On the outside I am brave and sarcastic, while on the inside I am trembling with fear. That’s when they come up with another way to torment me. They call it: The Touch.
Whenever I bump into someone in the hall they look at me with disgust on their face and they run off to touch someone else. When they do that I feel like an untouchable from the middle ages. I am the only one who is untouchable in the school: sad, lonely, friendless, and untouchable me. Usually I try to let it go but some of the words stick. I start thinking would people miss me if I was gone? Would people notice if I was gone? I keep thinking these thoughts and many more. Then I think I would never see Aubrey and Breanne grow up. I wouldn’t get to make new friends I wouldn’t be able to say I love you to my parents and many more. I start crying and run to the bathroom. On the way I find myself on the cold unforgiving floor. “Look what we have here the little ****** is crying!” They kick me and call me many more colorful names.

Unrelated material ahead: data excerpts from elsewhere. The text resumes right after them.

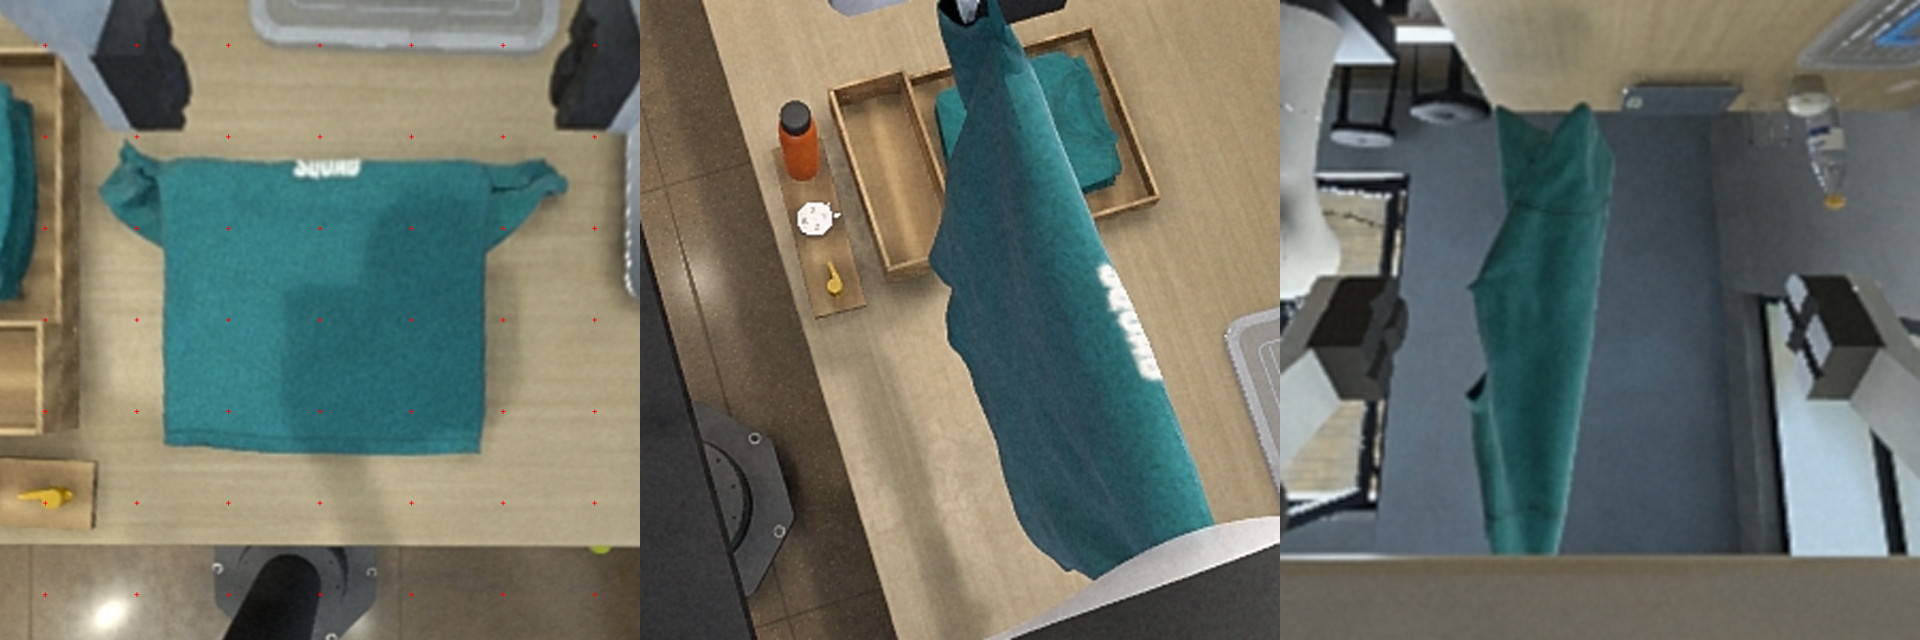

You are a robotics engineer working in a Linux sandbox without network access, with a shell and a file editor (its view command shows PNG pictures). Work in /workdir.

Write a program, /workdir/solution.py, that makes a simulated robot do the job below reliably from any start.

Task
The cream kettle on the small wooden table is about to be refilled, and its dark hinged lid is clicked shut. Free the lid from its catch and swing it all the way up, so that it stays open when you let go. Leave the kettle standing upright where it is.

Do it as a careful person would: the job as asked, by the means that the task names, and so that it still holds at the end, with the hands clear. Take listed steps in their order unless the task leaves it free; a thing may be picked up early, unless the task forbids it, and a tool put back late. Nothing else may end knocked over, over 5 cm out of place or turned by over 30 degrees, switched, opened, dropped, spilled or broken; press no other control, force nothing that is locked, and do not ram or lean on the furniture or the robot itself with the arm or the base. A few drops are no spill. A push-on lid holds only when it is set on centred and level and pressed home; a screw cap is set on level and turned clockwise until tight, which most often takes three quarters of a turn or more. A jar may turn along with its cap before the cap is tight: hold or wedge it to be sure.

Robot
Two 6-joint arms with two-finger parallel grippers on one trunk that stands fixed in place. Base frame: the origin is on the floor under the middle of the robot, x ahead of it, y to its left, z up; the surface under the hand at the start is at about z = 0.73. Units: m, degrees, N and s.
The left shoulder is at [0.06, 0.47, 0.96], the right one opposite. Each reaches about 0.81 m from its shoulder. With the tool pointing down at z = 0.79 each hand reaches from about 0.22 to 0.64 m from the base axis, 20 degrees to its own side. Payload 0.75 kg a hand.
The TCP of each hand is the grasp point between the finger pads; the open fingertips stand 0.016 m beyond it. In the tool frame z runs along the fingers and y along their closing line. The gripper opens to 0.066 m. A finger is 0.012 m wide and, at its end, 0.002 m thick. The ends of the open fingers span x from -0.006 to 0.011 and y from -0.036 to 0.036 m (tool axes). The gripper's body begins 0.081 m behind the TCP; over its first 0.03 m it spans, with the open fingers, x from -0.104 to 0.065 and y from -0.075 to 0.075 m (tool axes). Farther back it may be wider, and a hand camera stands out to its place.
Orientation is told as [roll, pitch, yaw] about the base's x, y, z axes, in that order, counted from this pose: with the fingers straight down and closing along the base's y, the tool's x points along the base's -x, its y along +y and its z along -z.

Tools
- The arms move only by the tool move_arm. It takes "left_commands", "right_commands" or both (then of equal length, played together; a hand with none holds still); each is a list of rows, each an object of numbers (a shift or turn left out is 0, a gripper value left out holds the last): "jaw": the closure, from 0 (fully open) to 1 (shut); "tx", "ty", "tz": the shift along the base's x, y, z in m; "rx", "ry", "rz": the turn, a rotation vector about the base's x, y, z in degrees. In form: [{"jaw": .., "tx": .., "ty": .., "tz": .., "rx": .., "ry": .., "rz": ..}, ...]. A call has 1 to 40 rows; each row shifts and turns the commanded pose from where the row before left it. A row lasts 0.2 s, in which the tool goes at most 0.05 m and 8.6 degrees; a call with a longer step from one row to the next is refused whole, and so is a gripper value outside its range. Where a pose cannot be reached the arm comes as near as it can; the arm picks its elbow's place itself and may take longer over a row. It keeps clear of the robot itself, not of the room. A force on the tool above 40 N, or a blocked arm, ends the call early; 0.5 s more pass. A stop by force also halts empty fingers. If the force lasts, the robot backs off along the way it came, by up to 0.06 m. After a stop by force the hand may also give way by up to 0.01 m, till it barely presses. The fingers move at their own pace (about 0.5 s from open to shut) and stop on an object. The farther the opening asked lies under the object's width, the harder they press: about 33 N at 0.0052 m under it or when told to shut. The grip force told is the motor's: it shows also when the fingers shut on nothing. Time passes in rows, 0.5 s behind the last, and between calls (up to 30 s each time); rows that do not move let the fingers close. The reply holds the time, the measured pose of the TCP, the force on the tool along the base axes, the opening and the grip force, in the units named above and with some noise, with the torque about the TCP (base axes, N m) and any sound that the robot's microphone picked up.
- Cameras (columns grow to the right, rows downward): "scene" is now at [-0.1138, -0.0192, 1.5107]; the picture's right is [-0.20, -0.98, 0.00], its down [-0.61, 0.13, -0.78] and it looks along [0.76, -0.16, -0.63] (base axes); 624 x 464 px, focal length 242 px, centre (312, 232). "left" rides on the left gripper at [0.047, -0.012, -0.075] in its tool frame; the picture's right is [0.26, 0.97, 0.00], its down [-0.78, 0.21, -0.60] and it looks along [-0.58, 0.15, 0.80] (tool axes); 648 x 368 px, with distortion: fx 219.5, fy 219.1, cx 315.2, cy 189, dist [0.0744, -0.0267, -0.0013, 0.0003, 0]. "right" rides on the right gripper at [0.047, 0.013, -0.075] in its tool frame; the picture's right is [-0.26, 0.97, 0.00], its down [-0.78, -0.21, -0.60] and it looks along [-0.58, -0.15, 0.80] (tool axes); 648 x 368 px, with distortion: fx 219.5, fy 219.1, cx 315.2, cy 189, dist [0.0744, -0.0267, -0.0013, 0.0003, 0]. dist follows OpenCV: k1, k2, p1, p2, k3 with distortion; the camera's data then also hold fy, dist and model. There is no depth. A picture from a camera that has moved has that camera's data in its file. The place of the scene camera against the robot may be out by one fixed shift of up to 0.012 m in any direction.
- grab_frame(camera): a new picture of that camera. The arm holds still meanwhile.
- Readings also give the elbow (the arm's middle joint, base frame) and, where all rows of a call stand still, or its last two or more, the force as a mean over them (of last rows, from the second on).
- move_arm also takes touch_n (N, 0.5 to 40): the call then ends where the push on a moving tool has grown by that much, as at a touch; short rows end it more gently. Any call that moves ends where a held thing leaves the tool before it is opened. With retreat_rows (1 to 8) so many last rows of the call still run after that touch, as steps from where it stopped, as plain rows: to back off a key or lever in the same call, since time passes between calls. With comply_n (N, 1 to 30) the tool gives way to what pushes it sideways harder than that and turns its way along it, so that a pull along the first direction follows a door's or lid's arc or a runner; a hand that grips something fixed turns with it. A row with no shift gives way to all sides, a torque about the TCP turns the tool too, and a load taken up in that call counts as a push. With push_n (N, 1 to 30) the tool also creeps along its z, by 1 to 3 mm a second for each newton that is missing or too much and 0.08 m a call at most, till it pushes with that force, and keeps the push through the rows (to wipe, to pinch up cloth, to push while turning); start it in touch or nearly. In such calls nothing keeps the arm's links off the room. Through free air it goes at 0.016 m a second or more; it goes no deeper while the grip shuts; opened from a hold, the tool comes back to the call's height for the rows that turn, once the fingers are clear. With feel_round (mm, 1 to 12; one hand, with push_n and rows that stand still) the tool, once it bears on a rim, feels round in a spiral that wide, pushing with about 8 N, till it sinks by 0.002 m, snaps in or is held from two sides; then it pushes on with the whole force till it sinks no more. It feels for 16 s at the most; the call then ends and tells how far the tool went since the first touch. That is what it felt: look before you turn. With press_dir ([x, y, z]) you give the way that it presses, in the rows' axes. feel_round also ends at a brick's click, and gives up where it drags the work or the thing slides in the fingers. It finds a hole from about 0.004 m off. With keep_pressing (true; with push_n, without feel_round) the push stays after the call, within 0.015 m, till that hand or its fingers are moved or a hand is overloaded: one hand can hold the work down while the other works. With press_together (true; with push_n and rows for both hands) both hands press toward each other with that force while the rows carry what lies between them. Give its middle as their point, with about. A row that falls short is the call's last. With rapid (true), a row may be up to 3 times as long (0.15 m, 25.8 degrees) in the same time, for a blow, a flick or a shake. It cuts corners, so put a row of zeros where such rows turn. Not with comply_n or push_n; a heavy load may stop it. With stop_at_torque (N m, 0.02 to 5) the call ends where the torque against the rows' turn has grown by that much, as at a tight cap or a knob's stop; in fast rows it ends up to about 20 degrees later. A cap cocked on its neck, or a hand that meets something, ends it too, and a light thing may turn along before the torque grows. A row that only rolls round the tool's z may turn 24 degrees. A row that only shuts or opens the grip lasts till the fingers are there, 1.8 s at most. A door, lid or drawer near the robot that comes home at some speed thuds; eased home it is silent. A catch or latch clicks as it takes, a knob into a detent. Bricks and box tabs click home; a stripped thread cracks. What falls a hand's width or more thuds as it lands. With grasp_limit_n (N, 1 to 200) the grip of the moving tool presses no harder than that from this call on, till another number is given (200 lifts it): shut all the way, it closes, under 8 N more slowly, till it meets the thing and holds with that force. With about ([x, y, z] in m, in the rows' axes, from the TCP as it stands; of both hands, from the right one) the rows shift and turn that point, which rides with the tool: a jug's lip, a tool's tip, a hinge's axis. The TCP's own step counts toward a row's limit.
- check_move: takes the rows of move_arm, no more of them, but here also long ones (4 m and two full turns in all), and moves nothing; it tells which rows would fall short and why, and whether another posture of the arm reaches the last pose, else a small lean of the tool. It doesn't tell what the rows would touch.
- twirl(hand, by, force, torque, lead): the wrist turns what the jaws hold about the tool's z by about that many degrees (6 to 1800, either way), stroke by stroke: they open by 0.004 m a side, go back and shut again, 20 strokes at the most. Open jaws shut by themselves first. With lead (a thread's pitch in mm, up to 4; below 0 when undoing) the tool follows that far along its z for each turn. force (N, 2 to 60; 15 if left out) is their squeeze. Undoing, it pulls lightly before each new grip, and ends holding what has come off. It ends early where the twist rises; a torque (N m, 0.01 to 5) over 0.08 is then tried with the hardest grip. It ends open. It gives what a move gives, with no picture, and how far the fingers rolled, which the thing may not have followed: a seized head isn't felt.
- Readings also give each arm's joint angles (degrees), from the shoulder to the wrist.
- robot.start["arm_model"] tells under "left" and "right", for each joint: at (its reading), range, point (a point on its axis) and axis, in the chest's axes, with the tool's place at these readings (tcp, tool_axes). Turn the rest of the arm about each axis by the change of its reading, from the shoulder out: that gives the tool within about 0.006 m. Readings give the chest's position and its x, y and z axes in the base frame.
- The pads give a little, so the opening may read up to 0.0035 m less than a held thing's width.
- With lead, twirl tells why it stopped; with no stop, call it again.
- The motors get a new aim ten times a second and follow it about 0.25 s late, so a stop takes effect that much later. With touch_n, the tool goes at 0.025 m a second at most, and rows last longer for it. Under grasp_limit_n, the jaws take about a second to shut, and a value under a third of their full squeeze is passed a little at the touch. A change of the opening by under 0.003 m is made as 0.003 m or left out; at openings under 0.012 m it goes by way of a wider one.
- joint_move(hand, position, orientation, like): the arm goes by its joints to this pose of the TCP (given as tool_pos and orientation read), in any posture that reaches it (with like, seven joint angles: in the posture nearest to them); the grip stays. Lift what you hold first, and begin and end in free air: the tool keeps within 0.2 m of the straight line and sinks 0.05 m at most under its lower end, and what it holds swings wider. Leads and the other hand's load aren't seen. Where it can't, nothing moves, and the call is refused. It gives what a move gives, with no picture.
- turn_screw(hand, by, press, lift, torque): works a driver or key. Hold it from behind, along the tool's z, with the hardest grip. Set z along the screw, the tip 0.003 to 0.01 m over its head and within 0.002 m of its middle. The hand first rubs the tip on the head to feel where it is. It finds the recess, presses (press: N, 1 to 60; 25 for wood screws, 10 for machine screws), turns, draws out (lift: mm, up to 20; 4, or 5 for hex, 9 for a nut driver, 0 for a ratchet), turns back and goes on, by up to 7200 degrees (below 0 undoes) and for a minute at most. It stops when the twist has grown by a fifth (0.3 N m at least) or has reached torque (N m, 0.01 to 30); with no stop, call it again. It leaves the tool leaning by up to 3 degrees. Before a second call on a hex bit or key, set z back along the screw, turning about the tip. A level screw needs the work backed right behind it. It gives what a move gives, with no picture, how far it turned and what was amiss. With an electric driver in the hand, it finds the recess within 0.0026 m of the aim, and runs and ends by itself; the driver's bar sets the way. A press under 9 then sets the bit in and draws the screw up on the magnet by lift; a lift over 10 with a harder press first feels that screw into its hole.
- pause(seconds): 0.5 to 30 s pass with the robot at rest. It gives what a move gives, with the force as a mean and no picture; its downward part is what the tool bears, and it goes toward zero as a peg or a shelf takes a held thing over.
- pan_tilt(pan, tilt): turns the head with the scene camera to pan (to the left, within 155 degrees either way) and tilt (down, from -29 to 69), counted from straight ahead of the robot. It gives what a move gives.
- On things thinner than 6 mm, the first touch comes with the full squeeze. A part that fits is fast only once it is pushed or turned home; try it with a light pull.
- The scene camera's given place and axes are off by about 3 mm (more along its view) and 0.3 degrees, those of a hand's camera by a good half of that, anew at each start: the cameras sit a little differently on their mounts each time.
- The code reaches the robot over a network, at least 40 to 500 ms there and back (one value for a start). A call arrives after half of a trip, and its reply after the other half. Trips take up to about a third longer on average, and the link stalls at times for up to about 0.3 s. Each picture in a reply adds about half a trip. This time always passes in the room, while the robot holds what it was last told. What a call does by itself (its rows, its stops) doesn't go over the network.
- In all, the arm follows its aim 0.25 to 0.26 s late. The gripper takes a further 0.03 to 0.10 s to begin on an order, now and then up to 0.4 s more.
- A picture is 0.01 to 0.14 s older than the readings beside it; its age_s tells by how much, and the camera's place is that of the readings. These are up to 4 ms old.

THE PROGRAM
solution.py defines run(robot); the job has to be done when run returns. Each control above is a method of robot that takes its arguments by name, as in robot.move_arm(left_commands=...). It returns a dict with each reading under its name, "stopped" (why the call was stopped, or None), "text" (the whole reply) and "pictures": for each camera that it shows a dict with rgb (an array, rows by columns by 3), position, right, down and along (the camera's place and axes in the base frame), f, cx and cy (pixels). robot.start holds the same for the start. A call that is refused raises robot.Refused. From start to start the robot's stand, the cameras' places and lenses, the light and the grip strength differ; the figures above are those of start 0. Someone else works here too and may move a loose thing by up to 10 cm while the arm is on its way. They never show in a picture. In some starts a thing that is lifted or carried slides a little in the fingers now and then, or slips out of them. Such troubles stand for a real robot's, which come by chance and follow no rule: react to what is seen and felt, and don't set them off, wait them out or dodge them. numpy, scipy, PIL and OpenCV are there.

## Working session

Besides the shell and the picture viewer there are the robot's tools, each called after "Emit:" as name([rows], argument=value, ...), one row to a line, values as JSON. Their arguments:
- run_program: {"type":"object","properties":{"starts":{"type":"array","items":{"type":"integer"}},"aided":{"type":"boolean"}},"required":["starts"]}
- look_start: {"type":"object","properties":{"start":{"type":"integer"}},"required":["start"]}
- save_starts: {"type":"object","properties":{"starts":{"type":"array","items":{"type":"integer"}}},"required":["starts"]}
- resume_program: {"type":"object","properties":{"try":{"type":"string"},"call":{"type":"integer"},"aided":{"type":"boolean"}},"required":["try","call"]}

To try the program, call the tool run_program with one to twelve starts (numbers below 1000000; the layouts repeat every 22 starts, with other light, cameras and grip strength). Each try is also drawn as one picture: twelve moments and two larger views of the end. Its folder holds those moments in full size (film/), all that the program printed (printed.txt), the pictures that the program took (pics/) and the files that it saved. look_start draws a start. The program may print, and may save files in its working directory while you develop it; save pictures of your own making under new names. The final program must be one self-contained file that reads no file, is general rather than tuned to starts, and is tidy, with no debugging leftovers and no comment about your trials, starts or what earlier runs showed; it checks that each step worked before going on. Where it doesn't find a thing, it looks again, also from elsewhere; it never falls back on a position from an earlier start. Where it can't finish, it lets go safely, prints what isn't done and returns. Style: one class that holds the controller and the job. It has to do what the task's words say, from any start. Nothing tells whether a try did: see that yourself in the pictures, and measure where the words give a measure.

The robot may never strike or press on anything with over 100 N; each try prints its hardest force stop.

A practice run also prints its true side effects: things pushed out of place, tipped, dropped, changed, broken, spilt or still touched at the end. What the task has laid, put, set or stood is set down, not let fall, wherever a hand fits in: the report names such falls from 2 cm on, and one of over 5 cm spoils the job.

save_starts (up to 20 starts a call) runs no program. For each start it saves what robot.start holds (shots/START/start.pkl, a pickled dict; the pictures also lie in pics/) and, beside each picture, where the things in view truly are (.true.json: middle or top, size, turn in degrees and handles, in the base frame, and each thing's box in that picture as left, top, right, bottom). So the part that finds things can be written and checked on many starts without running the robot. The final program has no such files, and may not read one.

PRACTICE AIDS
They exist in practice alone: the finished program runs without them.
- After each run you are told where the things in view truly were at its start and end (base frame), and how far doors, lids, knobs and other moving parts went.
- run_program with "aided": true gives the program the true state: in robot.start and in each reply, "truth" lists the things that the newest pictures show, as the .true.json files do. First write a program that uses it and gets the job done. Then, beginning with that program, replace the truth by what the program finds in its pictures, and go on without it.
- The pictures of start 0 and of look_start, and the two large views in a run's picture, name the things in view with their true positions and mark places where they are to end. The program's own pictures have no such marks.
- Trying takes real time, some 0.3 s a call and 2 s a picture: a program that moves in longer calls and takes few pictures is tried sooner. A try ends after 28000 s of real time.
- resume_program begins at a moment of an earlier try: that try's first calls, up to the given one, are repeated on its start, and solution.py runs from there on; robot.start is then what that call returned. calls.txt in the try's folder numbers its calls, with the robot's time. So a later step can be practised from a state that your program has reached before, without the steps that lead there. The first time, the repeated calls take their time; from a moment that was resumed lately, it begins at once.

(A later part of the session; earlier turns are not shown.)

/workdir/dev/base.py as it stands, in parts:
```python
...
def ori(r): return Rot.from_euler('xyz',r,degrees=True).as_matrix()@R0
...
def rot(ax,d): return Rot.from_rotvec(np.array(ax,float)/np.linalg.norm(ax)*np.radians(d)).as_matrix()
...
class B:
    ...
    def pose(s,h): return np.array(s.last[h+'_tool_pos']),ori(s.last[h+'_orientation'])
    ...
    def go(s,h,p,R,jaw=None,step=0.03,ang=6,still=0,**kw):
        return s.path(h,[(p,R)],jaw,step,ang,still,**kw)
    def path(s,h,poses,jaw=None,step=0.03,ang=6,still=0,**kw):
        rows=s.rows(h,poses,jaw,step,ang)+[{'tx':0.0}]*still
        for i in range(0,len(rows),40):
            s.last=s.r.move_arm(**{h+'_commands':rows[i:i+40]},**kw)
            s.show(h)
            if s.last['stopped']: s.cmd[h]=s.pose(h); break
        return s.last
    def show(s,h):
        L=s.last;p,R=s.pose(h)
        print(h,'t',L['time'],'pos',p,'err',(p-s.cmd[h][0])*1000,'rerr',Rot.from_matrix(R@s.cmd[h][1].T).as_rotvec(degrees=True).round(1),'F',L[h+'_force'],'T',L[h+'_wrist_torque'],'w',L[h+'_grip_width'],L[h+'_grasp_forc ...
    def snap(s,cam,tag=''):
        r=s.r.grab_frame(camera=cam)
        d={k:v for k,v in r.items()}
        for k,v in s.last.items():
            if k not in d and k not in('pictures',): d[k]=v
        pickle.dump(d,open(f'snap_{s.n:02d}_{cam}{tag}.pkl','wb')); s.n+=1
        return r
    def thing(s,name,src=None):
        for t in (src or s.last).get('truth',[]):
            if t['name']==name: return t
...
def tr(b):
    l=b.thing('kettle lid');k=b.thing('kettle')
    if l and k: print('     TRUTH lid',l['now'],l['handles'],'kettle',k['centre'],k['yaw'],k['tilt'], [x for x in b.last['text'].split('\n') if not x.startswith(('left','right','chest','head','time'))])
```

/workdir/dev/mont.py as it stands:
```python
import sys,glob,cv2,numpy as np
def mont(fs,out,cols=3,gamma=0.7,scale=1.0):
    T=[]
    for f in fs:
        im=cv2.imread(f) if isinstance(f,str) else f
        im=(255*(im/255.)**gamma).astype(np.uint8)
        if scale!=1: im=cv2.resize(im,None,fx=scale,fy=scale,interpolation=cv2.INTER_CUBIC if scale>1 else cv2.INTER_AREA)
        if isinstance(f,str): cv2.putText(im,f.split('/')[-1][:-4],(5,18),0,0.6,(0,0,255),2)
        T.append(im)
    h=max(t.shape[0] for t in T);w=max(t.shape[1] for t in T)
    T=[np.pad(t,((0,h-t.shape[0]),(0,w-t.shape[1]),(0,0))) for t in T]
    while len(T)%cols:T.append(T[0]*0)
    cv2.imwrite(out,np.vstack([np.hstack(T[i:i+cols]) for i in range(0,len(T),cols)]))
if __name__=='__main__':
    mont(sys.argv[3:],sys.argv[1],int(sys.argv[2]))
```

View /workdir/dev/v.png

When it seems there is no end my friend steps up and says, “Knock it off! You’re acting like little kids. If you actually got to know her she is the nicest most beautiful person I know. I don’t want her to cry anymore.”
I smile as tears streamed down my face. “Thank you.” She smiles and looks at me, “It’s true you know. You are beautiful.” She helps me up and we walk down the hallway a friend forever to keep.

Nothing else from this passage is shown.